Elektra String Quartet photo gallery
“There is a whole world of music that defies the neat categories of marketing departments and record stores. The many artists who dare to fall between the cracks, -who cannot be accurately labelled jazz, classical, rock …and so on, –run the risk of being ignored or even ostracised by an industry that doesn’t care for deviants.
So it is that an ensemble like Elektra can fall between the shop shelves, radio programs, critics and even between venues. …. This quartet, under the musical direction of Romano Crivici, dares to be different in many ways. It uses amplification and electronics, it encompasses improvisation from within the ensemble and from guests, and it predominantly –on this night entirely- plays the compositions of Crivici.
The longest piece presented was Gregorian Funk, which began with a highly-charged introduction from cellist Marcus Hartstei, leading to a genuine sense of groove as the ensemble strutted its way through Crivici’s funky riffs.”

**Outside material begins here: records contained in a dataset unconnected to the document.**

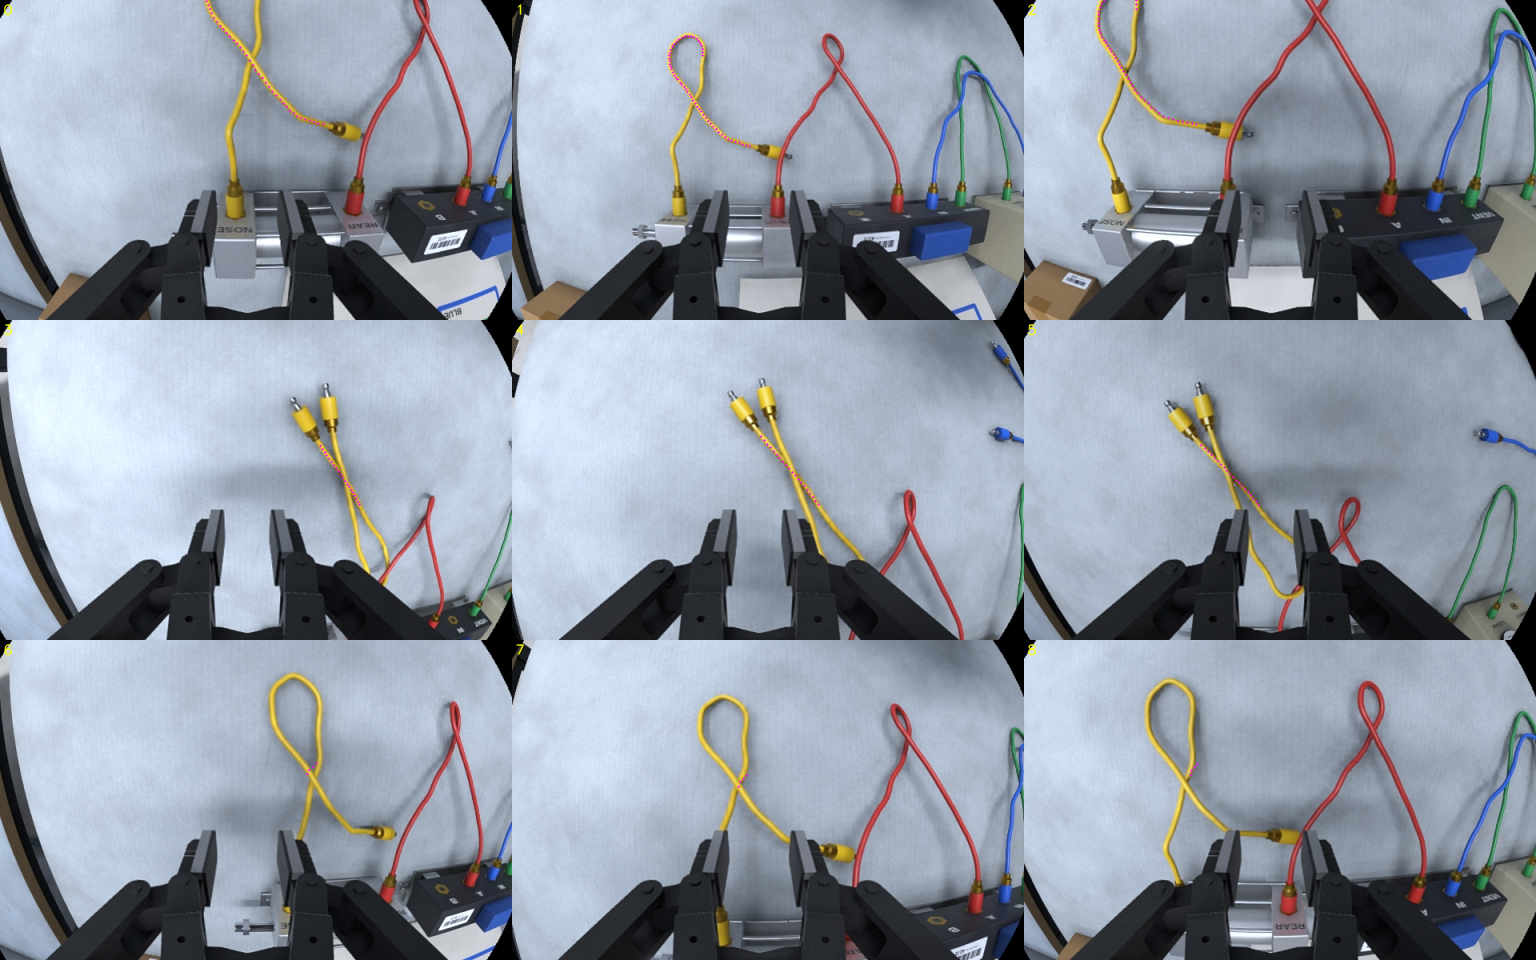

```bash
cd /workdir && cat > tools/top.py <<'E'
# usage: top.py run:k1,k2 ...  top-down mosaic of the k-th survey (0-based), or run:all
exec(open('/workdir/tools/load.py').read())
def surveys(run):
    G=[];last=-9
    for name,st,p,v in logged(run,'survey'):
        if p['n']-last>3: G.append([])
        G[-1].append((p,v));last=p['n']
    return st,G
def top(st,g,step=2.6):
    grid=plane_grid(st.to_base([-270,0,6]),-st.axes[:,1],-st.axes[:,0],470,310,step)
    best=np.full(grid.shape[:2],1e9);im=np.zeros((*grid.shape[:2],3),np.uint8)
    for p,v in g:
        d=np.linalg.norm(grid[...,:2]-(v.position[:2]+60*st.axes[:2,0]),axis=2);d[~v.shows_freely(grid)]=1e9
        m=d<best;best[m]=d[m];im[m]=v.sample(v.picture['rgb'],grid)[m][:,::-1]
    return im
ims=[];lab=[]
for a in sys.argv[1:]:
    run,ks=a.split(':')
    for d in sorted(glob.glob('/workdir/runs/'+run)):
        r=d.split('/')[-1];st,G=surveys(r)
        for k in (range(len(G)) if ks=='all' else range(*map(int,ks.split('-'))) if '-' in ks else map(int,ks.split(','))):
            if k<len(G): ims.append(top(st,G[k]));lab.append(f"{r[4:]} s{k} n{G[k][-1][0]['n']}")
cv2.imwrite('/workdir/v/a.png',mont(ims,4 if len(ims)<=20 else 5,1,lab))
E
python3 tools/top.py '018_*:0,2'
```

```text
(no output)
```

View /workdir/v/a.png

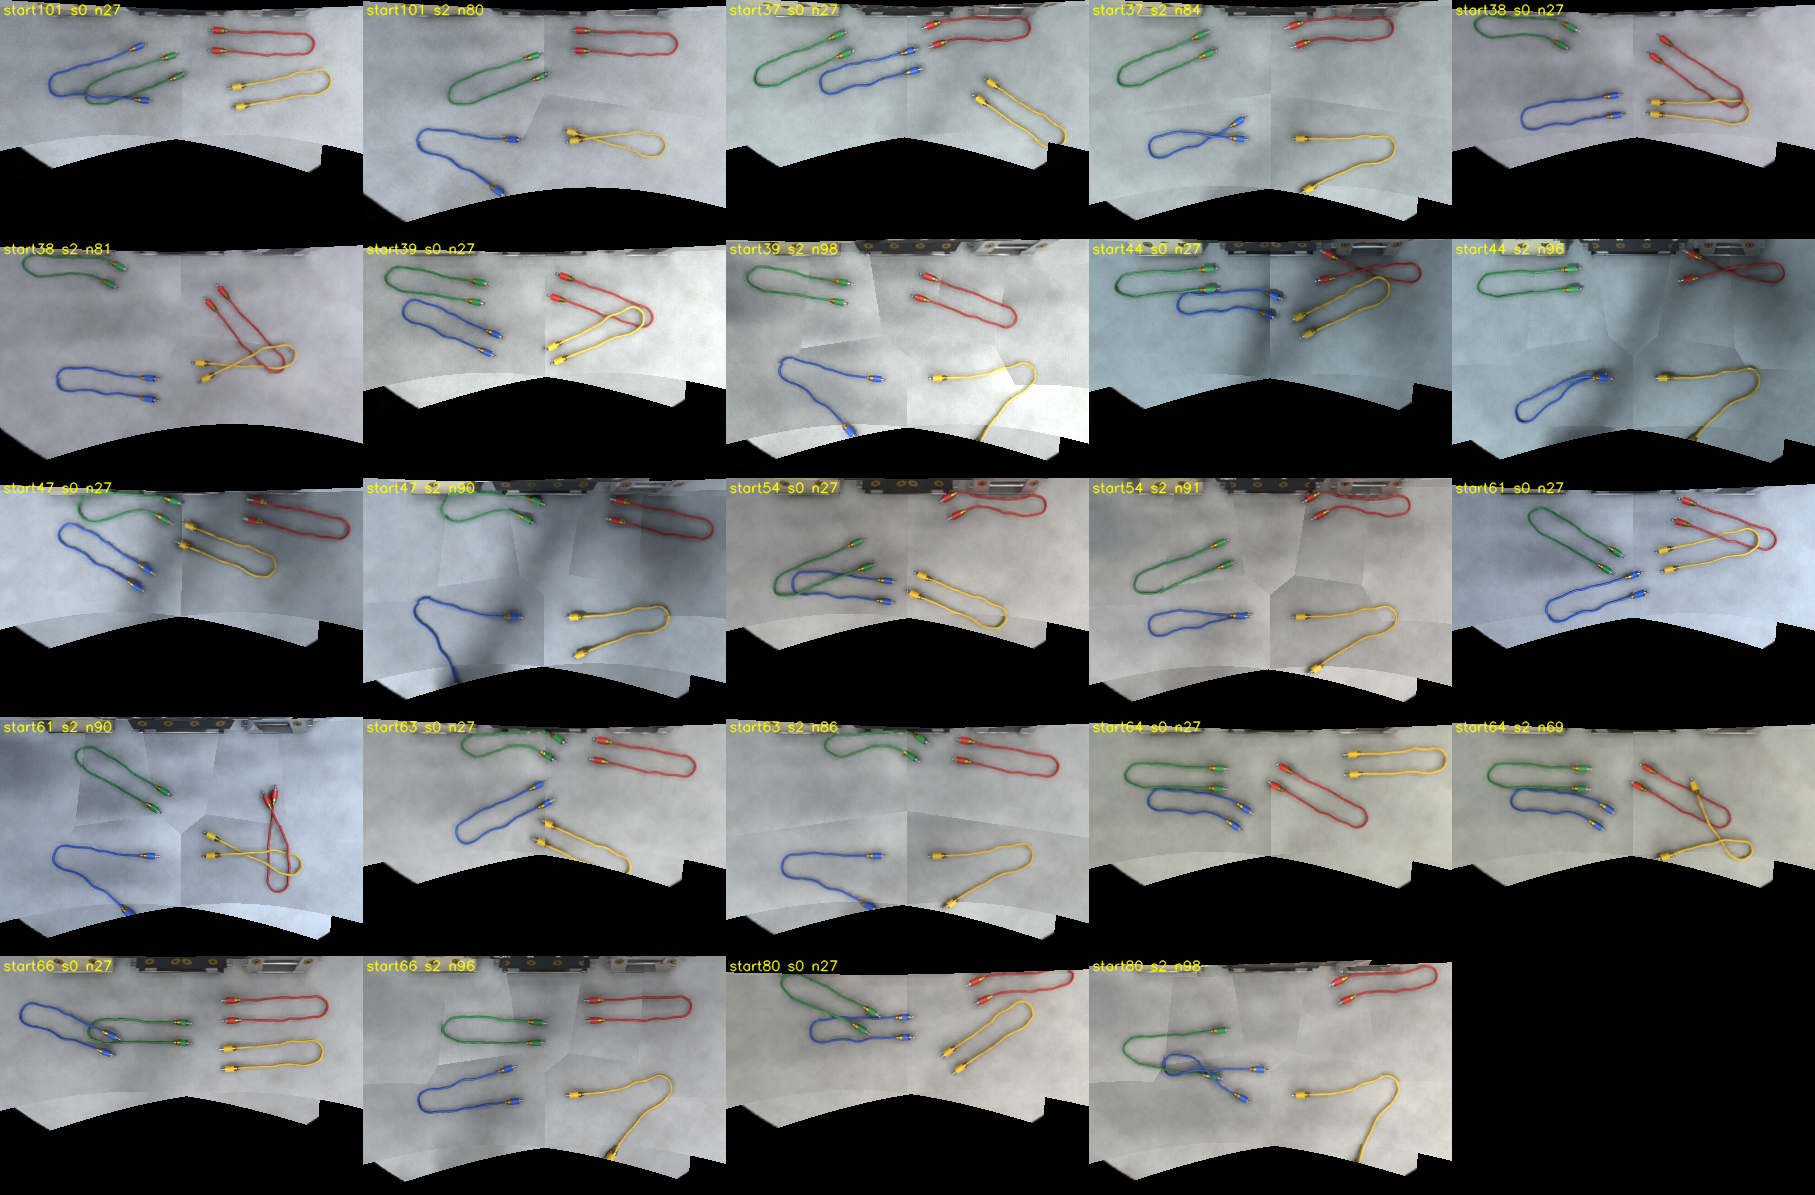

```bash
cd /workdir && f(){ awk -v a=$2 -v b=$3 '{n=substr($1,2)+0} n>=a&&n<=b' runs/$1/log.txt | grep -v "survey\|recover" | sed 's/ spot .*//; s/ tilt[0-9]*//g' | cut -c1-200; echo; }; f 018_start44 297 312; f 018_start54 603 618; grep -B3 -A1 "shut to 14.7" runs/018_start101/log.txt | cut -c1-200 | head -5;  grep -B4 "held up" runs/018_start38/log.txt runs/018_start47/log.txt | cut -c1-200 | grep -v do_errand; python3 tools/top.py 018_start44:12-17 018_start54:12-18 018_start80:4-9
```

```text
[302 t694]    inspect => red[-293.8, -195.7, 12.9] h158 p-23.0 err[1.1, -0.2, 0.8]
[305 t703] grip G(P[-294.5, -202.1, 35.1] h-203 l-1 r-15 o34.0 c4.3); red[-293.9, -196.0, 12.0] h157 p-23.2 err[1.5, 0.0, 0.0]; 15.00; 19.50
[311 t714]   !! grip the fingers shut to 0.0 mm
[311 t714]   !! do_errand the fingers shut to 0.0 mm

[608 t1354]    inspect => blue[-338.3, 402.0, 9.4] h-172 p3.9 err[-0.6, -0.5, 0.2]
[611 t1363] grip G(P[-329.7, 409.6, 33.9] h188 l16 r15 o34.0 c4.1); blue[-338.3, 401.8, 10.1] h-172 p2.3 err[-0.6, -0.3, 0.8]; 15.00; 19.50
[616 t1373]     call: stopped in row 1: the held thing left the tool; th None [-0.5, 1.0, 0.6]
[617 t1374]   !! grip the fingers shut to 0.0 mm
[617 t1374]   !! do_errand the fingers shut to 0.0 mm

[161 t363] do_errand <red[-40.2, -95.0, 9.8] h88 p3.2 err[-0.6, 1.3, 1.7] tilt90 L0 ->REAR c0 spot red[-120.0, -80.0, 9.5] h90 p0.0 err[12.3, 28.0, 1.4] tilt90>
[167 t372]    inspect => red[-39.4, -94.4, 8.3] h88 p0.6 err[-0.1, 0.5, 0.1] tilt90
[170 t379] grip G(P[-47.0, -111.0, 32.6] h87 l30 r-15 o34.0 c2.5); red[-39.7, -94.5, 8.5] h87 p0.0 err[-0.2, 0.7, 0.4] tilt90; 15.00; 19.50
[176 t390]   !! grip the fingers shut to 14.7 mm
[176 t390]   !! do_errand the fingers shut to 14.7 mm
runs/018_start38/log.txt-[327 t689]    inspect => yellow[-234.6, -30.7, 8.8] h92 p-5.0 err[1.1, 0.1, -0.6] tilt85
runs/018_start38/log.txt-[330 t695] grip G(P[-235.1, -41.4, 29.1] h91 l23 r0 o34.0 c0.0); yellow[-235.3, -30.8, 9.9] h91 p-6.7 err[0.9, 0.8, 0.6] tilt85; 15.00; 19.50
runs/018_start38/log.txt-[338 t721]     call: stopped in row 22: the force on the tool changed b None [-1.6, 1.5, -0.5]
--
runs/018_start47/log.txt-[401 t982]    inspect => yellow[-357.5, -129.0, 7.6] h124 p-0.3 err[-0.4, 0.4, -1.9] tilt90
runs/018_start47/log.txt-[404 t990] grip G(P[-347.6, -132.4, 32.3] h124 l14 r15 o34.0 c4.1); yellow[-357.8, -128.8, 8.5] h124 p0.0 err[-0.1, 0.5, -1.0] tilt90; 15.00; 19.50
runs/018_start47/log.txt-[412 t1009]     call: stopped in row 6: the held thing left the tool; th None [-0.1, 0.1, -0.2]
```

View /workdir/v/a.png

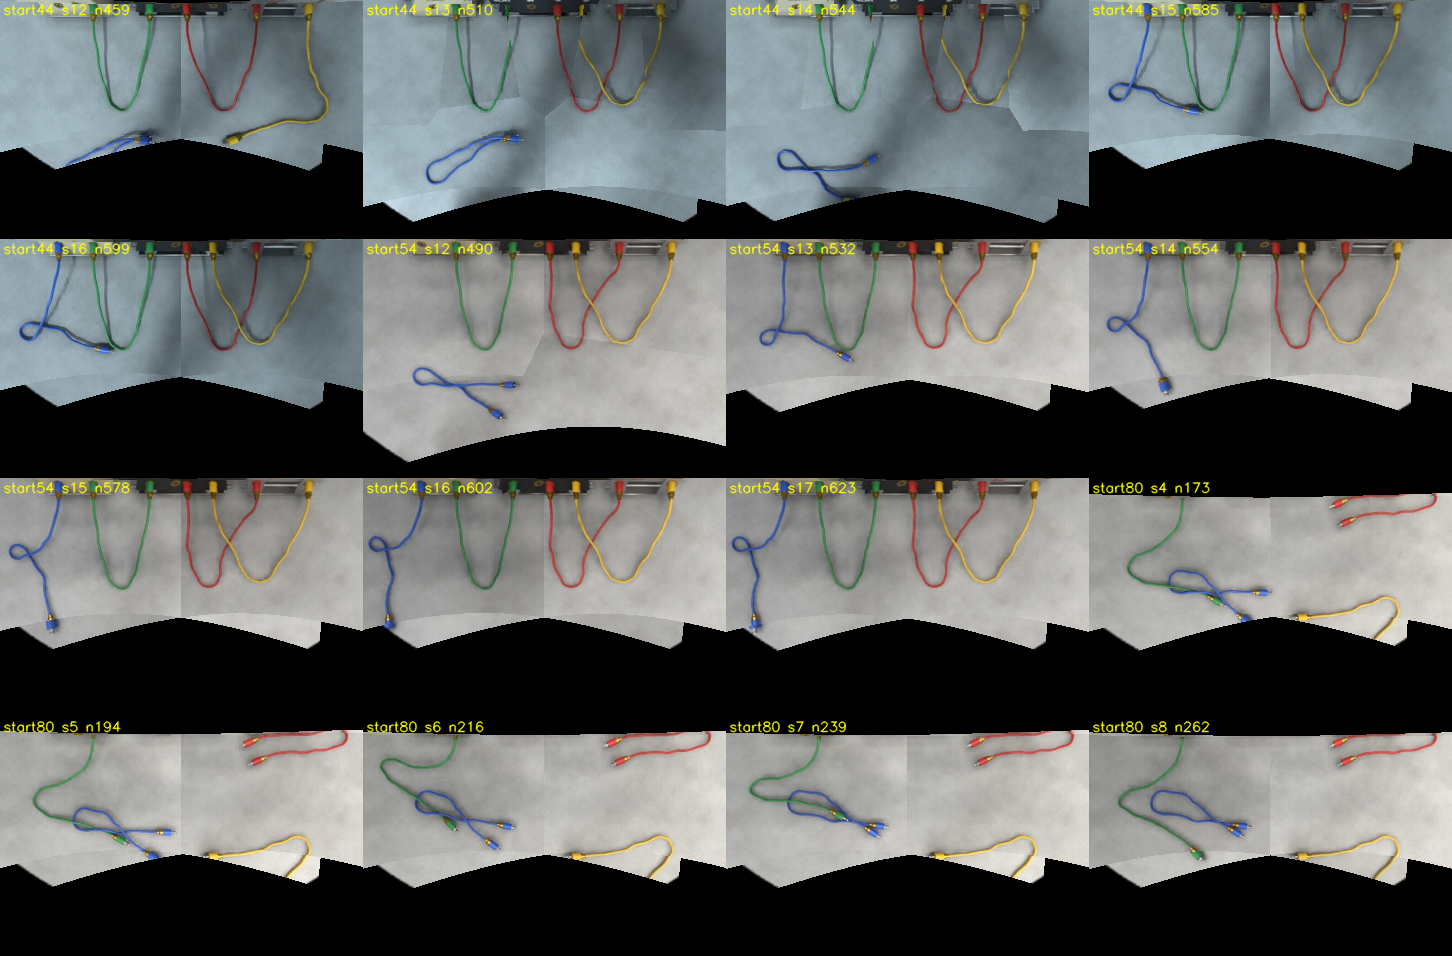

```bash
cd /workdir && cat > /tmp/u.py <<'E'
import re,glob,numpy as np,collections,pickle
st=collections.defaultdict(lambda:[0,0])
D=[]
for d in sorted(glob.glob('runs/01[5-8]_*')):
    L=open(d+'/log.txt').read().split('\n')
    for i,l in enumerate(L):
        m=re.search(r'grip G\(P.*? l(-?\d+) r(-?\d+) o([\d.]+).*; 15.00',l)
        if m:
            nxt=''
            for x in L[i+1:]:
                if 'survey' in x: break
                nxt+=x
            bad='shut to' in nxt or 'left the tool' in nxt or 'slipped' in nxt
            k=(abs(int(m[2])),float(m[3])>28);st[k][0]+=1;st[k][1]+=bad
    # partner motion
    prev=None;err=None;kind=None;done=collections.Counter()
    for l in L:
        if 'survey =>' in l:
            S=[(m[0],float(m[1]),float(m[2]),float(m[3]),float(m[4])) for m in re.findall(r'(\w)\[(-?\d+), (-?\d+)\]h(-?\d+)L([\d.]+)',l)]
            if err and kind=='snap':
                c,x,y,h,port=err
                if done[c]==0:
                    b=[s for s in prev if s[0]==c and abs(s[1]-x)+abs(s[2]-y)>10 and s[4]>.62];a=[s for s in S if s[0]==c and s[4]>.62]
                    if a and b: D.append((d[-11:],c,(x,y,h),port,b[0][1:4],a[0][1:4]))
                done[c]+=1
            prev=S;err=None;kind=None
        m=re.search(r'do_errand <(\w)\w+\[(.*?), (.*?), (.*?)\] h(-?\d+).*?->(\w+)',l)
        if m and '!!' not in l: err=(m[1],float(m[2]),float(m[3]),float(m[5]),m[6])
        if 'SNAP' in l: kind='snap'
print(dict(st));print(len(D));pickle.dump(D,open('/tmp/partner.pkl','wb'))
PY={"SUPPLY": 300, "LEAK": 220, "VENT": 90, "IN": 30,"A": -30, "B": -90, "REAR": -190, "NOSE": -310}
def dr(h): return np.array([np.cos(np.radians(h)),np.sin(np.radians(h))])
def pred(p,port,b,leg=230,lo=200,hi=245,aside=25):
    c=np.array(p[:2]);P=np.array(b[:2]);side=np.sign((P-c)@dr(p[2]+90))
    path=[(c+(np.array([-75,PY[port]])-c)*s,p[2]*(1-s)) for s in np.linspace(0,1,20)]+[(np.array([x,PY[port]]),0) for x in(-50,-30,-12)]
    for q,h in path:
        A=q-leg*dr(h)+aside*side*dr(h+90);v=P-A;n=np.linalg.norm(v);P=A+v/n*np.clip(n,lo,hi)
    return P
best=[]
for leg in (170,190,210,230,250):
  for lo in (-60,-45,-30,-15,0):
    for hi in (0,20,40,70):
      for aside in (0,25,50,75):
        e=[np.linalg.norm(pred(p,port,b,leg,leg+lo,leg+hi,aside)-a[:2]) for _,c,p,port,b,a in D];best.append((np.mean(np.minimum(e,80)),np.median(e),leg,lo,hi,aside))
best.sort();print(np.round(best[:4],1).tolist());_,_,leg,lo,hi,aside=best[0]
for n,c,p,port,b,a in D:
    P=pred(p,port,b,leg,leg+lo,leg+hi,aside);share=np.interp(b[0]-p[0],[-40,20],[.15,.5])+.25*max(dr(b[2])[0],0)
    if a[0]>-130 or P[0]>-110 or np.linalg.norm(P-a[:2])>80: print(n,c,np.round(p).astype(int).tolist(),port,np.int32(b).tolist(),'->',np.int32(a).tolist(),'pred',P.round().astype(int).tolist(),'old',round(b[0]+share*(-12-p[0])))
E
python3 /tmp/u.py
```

John Shand - Sydney Morning Herald, 18th June, 1997
Romano Crivici formed the Elektra String Quartet in 1990. It came to be considered one of Australia’s most innovative and prolific ensembles in the contemporary music scene. Performing both nationally and internationally with tours of South America and Europe, it presented an always exciting and accessible range of music, with particular focus on Australian composers, and the compositions of its director and founder, Romano Crivici.
The quartet continues to flourish. Its recent concert series at Venue 505 in Sydney, won the Sydney Fringe Festival Genre Excellence Award for Best Musical Performance with its perfromance of Crivici's Gregorian Funk
The quartet has a stellar line-up of performers - Andrew Haveron and Romano Crivici on violin, Robert Harris, viola and Adrian Wallis playing cello.
Sydney-based, Elektra came into being in 1990 in response to its members strongly felt need to go beyond the conventional limits, images and accepted boundaries of the traditional string quartet.
Performing both nationally and internationally Elektra received critical acclaim as a ground breaking, exciting and always accessible voice in the Australian contemporary music scene
Crivici says - "Looking back, it is almost strange to remember the excitement and uniqueness of being in a position to explore, and participate in the creation of new music, new techniques, sounds and technologies, both amongst ourselves, and in collaboration with other musicians and composers. As such, our performance philosophy consisted in balancing our experimental and improvisational musical explorations with solid core works in our programming"
Members of the quartet have changed over the years:
Mirka Rozmus, Jacob Plooj, Chris Latham, Romano Crivici on violin; Rudi Crivici on viola and Adrian Wallis, Marcus Hartstein, Peter Morrison, Emma Luxton, on cello.
Elektra performed works by its director and founder Romano Crivici, as well as commissioning many new works by Australian composers including the following:
Elektra Pulses Roger Dean (for quartet and prepared tape), 1993
High Tension Wires - Nigel Westlake premiere, 1993
Simple Pleasures - Blair Greenberg (string quartet), 1994
Tao Streams - Peter Schaeffer (sitar & string quartet), 1994
Gaussian Blur Equation - Tony David Cray, 1995
Fornicon Suite - Martin Armiger, 1995
Enyato I - Ross Edwards, 1996
Flow - Robert Davidson, 1996
Romberto’s Return - Linsey Pollak (vln, vla & loop), 1997
Phospherics - Paul Stanhope (sax, vln and vla), 1997
Life at 20,000KPa - Mathew Hindson (vln, vla & loop), 1997
Bent Bucolic Blues - Greg White (vln, vla and loop), 1997
String Quartet No 1 - Greg White, 1997
Acid Rain - Linsey Pollak (quartet and loop), 1998
Techno-Logic 1,3,5 - Mathew Hindson, 1998
Each of these compositions, in their different ways embodied some of the wild and experimental urges in our collective explorations. In retrospect, it is easy to see that it was a two way flow, between the performers and creators, and that in our interactions we all learned from each other and were changed.
We are grateful indeed to have been involved in, beyond the conventional limits, images and boundaries into something deeper and in the end, dare one say it, universal. That is, in giving voice to our living composers in whose music was being expressed something of the soul. Who could have asked for anything more!?